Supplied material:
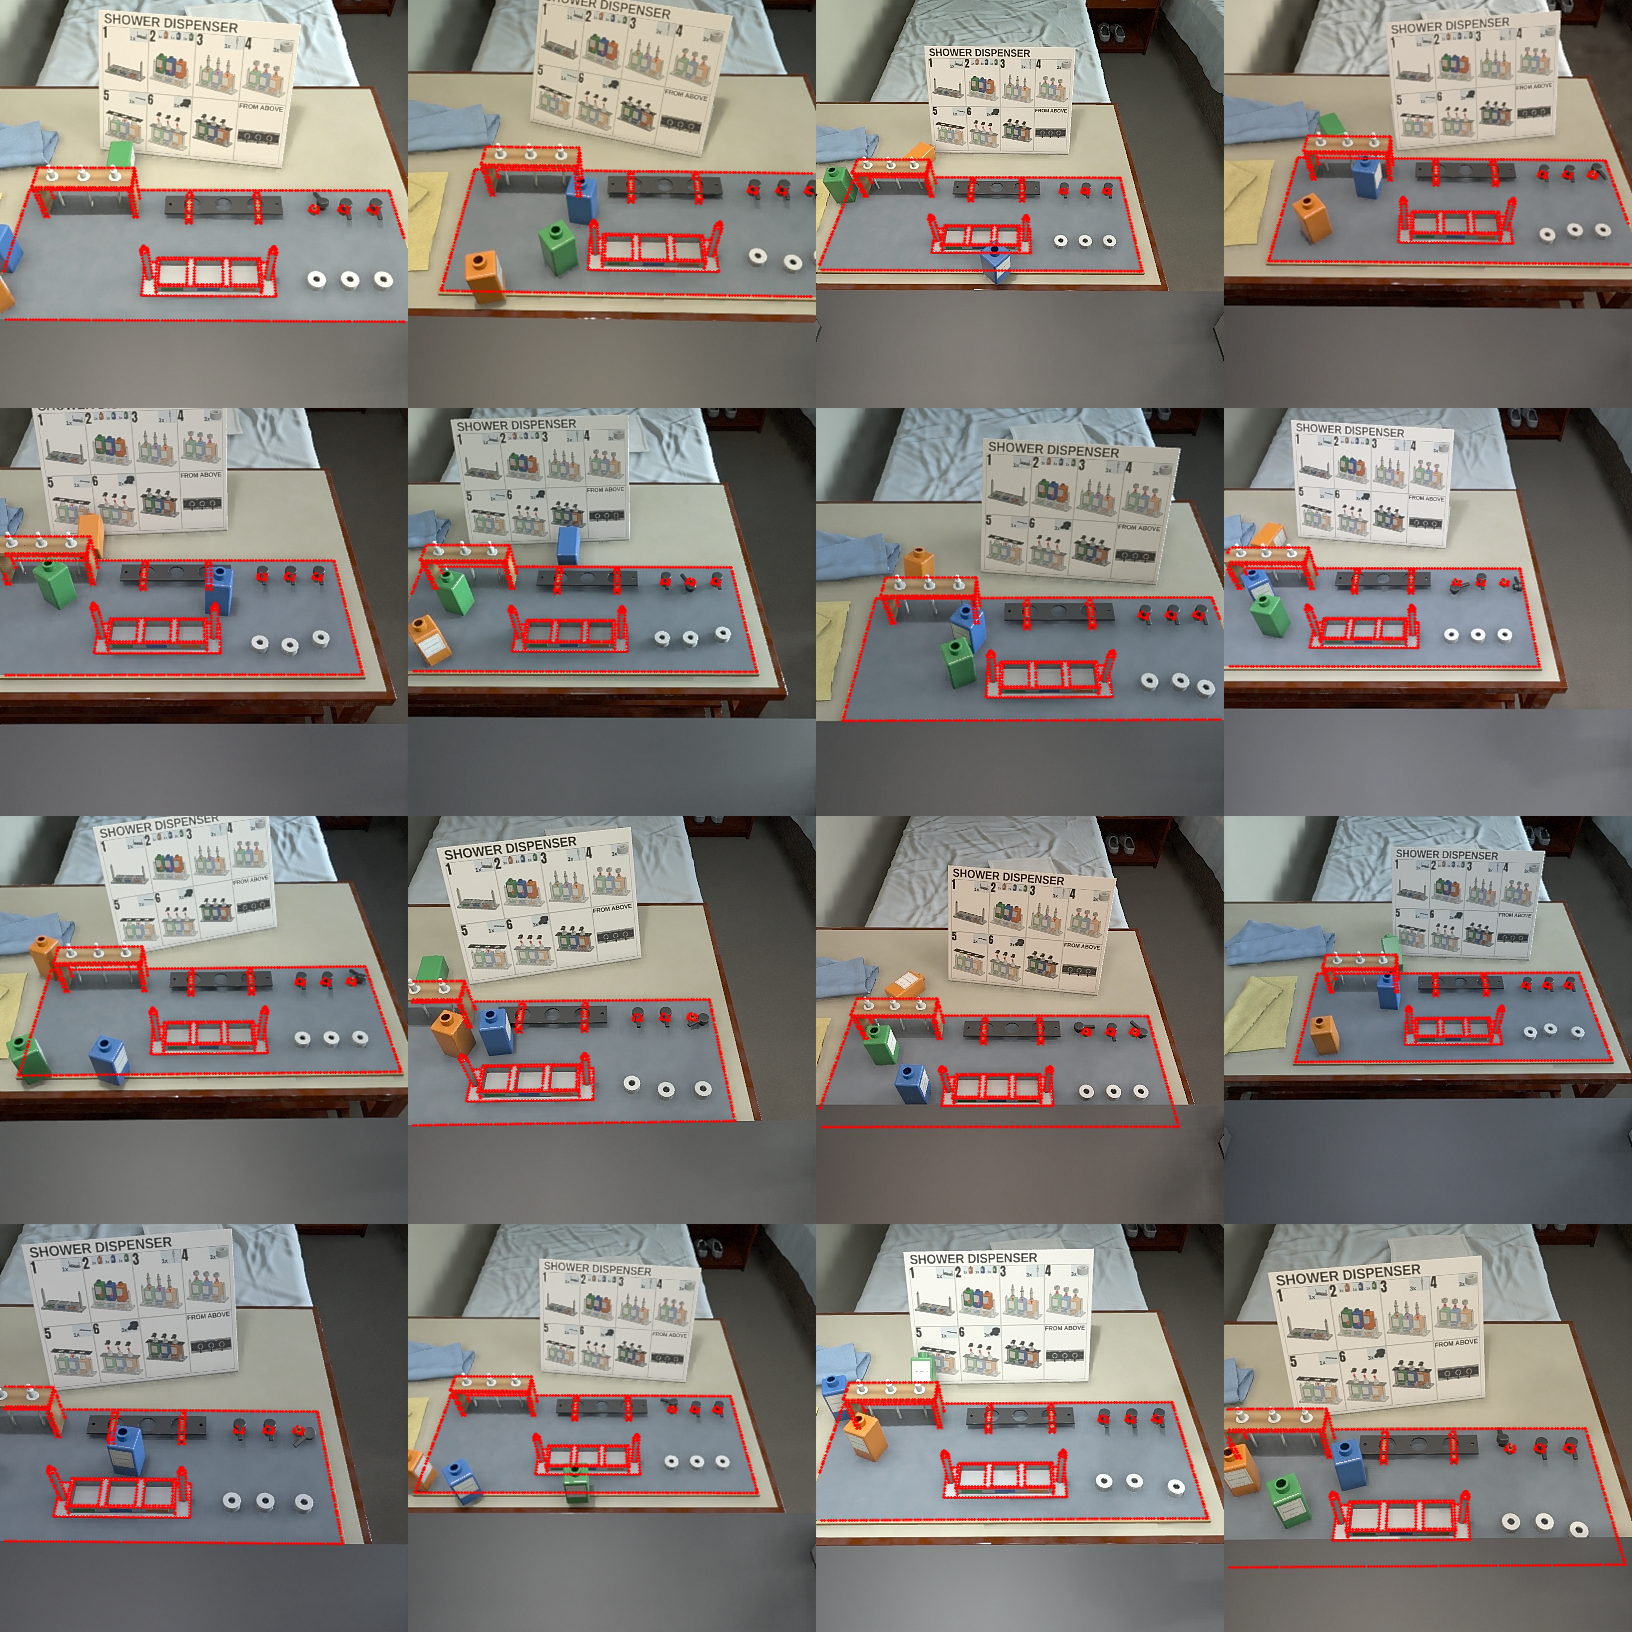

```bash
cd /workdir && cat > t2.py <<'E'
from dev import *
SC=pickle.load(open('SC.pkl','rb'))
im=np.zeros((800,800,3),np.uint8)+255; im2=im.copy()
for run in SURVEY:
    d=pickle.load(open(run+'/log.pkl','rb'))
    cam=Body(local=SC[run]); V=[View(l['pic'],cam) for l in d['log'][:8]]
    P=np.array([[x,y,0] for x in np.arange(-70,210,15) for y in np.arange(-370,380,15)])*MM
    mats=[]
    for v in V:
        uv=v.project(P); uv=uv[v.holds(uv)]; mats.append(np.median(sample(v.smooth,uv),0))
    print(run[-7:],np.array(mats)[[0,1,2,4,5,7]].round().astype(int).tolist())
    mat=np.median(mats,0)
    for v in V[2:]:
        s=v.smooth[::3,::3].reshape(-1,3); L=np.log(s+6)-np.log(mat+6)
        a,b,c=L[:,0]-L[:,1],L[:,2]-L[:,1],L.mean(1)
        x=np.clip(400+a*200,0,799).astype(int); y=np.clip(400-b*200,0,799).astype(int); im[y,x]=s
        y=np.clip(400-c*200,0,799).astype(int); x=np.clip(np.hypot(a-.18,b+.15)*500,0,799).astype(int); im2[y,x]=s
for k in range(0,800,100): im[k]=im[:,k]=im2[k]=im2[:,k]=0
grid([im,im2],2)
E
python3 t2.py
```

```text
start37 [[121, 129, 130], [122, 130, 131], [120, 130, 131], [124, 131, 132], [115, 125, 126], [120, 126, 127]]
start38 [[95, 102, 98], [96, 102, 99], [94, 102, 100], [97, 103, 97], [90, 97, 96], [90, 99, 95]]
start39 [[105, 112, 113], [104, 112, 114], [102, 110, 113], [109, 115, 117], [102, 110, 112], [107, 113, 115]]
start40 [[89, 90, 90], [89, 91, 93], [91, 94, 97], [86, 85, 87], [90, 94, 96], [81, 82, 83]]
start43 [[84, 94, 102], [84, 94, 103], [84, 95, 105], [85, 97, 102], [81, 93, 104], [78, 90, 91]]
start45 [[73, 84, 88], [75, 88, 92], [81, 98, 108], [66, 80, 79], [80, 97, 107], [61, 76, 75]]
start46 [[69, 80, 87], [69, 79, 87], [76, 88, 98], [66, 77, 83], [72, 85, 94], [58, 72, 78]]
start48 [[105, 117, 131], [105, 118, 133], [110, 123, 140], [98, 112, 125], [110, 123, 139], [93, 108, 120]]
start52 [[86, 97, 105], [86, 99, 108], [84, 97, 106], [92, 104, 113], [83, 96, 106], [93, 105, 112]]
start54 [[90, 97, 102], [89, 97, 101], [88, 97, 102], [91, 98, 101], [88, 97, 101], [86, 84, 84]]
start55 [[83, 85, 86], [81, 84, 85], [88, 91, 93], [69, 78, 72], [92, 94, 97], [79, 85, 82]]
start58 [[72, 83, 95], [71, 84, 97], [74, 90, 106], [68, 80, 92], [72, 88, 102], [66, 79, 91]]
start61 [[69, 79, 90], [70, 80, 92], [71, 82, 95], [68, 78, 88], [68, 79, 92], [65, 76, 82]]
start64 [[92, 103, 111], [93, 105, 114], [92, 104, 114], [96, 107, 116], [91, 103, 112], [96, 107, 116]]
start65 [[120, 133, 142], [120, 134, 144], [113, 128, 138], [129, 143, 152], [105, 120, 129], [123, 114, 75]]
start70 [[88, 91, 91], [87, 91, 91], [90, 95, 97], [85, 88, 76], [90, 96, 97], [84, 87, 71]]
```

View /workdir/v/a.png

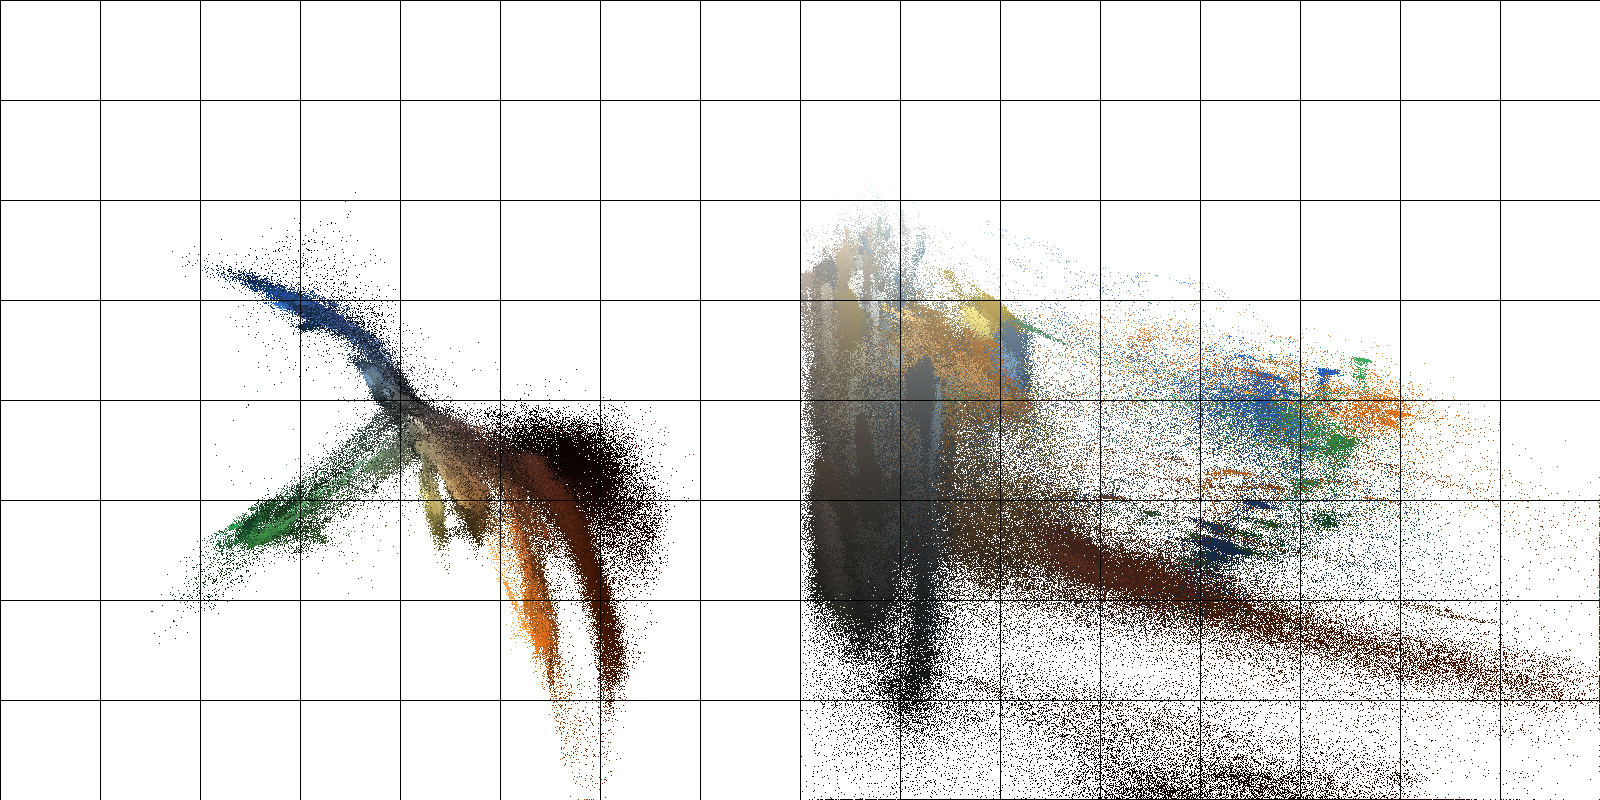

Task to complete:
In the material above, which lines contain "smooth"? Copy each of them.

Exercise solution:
        uv=v.project(P); uv=uv[v.holds(uv)]; mats.append(np.median(sample(v.smooth,uv),0))
        s=v.smooth[::3,::3].reshape(-1,3); L=np.log(s+6)-np.log(mat+6)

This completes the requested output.